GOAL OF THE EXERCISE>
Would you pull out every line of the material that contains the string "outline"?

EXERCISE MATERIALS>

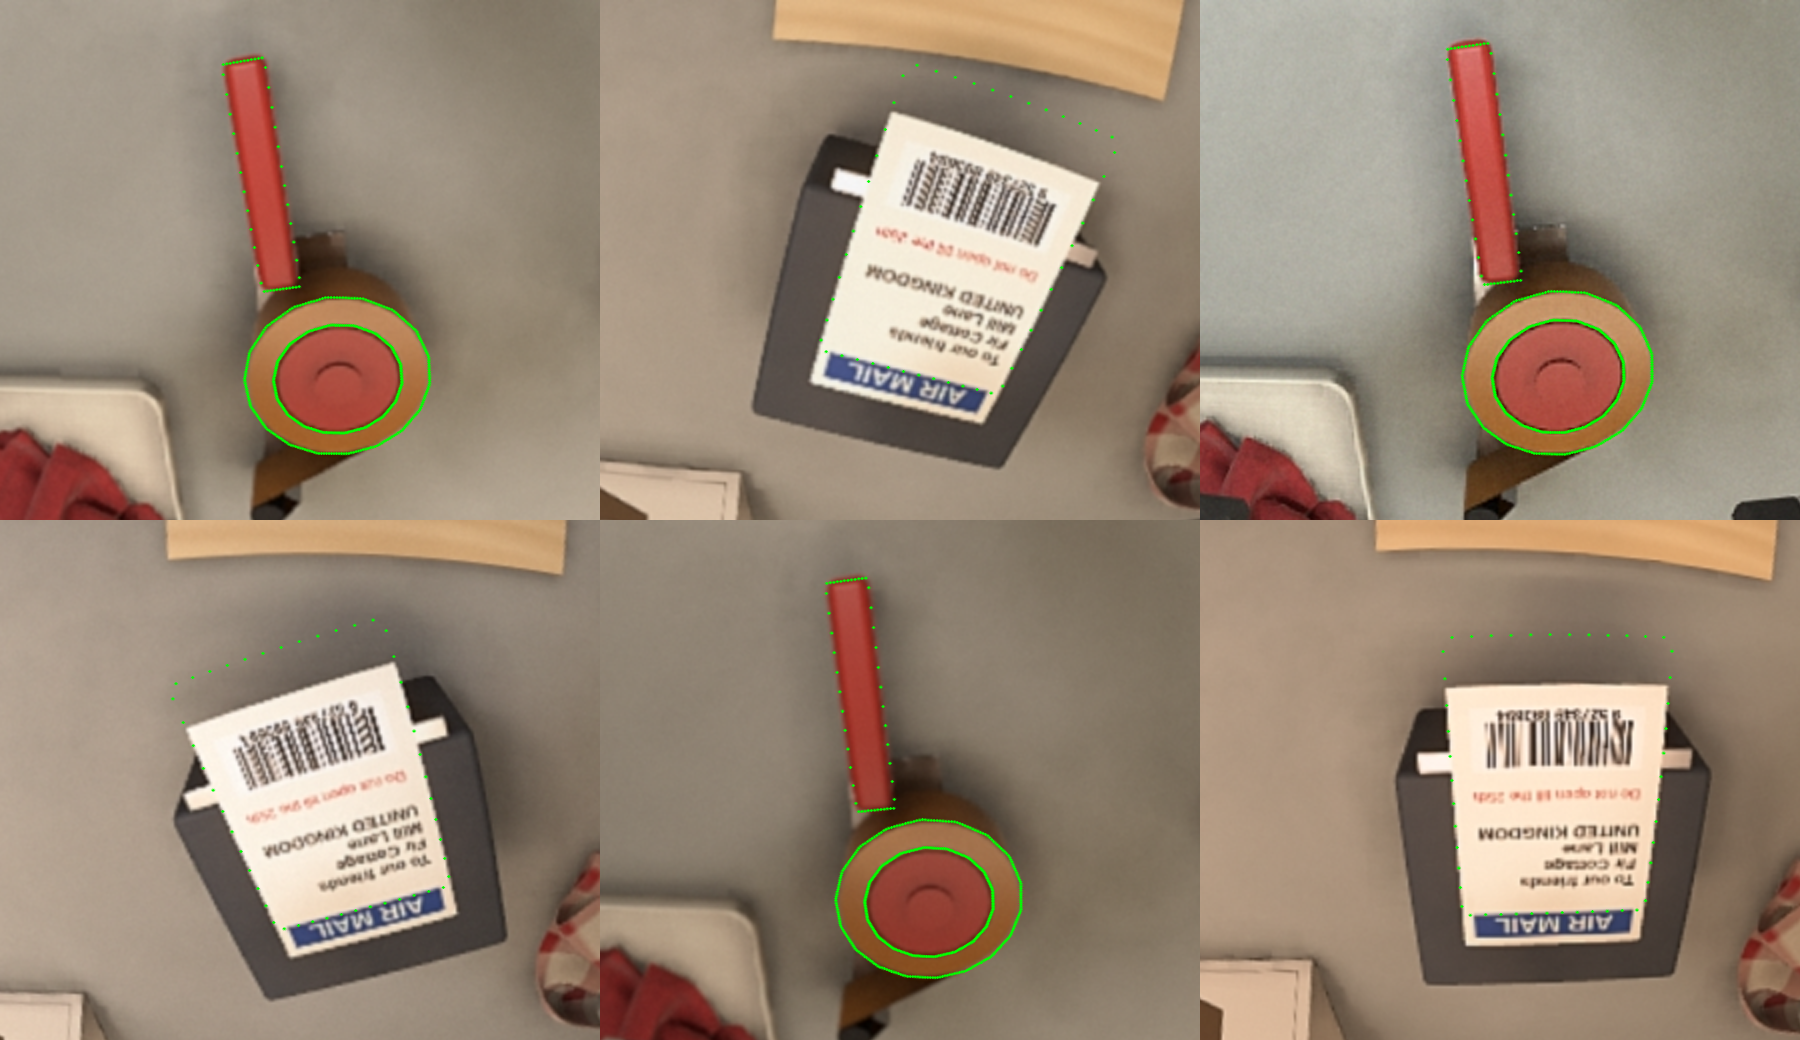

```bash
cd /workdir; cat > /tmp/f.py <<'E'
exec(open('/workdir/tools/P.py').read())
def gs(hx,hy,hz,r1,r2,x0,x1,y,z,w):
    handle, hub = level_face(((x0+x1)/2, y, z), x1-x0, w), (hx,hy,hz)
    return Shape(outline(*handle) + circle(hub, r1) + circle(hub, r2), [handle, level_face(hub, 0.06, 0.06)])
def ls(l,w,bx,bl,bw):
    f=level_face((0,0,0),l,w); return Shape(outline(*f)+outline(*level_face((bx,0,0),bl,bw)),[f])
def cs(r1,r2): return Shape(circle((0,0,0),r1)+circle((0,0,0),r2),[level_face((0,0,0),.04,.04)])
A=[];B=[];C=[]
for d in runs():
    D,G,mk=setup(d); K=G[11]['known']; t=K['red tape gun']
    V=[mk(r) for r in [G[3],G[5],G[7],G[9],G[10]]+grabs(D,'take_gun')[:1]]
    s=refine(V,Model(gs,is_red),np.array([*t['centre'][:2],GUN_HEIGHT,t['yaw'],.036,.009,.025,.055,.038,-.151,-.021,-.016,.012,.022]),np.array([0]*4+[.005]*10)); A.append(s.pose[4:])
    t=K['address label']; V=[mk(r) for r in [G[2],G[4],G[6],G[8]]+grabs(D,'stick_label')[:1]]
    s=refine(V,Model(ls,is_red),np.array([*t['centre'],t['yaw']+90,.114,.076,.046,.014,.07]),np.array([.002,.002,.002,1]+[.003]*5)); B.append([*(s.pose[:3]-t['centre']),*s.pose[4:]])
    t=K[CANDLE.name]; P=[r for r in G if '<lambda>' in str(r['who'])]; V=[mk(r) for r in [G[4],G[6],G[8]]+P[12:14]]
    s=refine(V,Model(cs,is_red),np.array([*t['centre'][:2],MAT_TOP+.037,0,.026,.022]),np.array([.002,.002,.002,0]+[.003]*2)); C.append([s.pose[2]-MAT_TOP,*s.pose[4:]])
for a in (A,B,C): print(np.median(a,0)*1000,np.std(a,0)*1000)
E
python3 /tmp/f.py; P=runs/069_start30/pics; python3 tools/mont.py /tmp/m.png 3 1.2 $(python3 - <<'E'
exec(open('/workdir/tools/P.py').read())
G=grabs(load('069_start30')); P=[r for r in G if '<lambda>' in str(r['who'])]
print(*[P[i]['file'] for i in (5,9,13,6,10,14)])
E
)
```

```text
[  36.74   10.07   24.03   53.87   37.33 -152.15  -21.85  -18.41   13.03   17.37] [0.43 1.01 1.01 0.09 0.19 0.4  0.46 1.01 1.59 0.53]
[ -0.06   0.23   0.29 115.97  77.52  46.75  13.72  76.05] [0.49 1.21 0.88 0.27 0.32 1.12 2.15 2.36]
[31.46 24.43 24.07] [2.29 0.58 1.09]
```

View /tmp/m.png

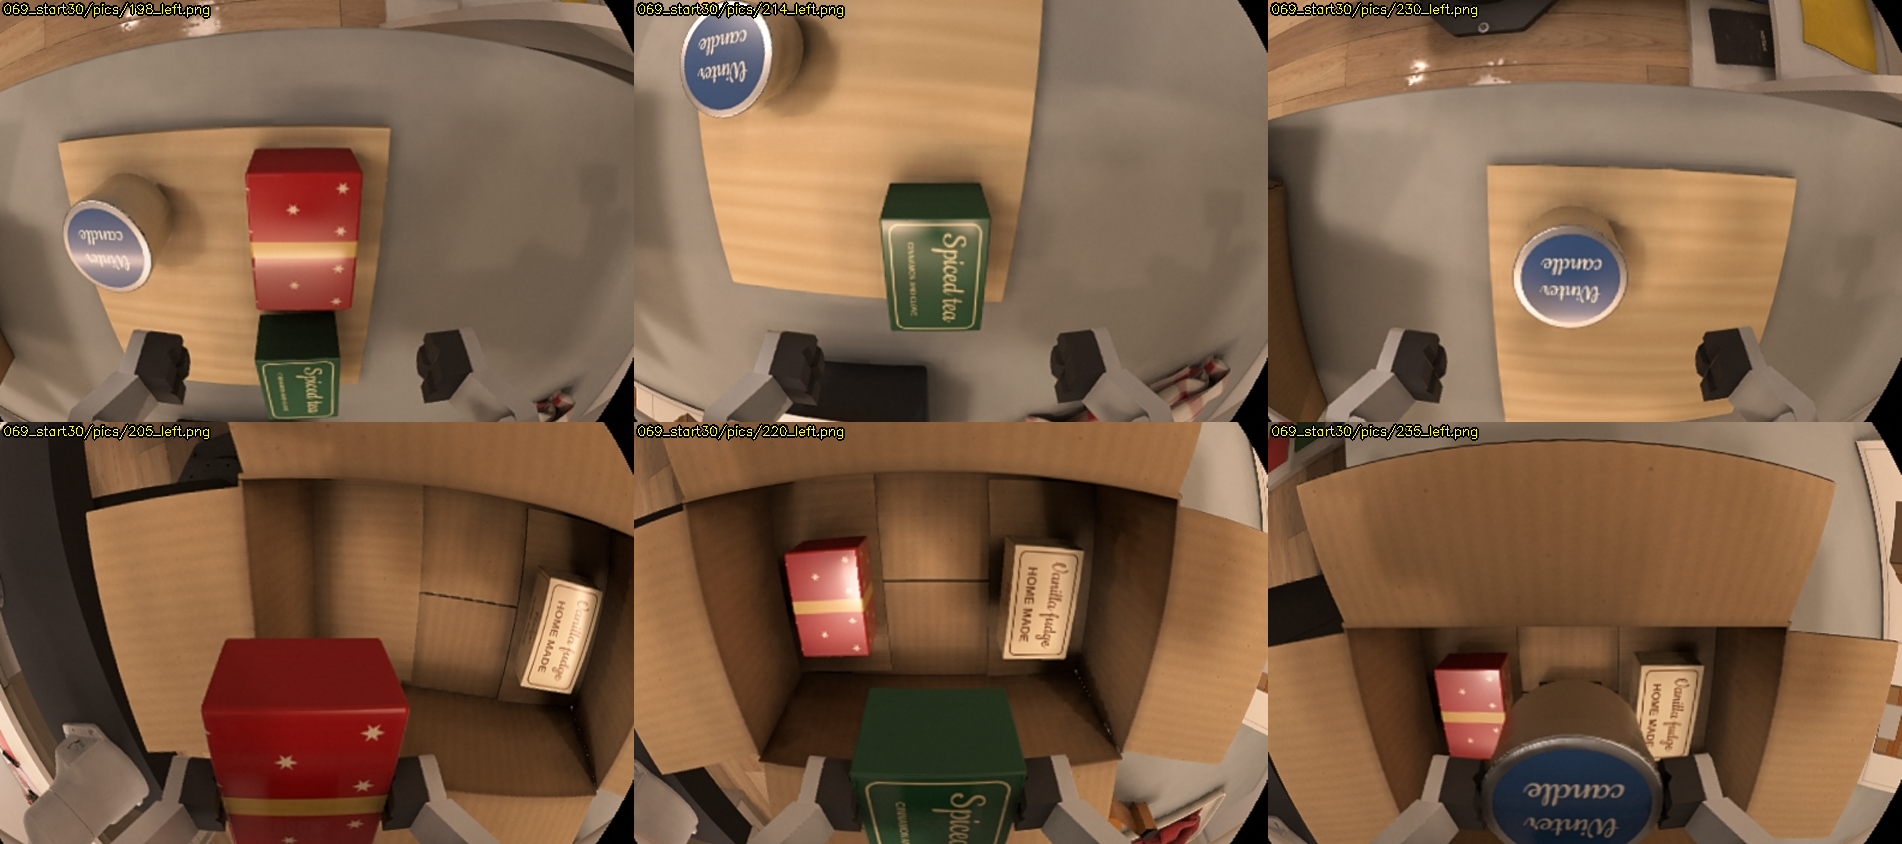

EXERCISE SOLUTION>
    return Shape(outline(*handle) + circle(hub, r1) + circle(hub, r2), [handle, level_face(hub, 0.06, 0.06)])
    f=level_face((0,0,0),l,w); return Shape(outline(*f)+outline(*level_face((bx,0,0),bl,bw)),[f])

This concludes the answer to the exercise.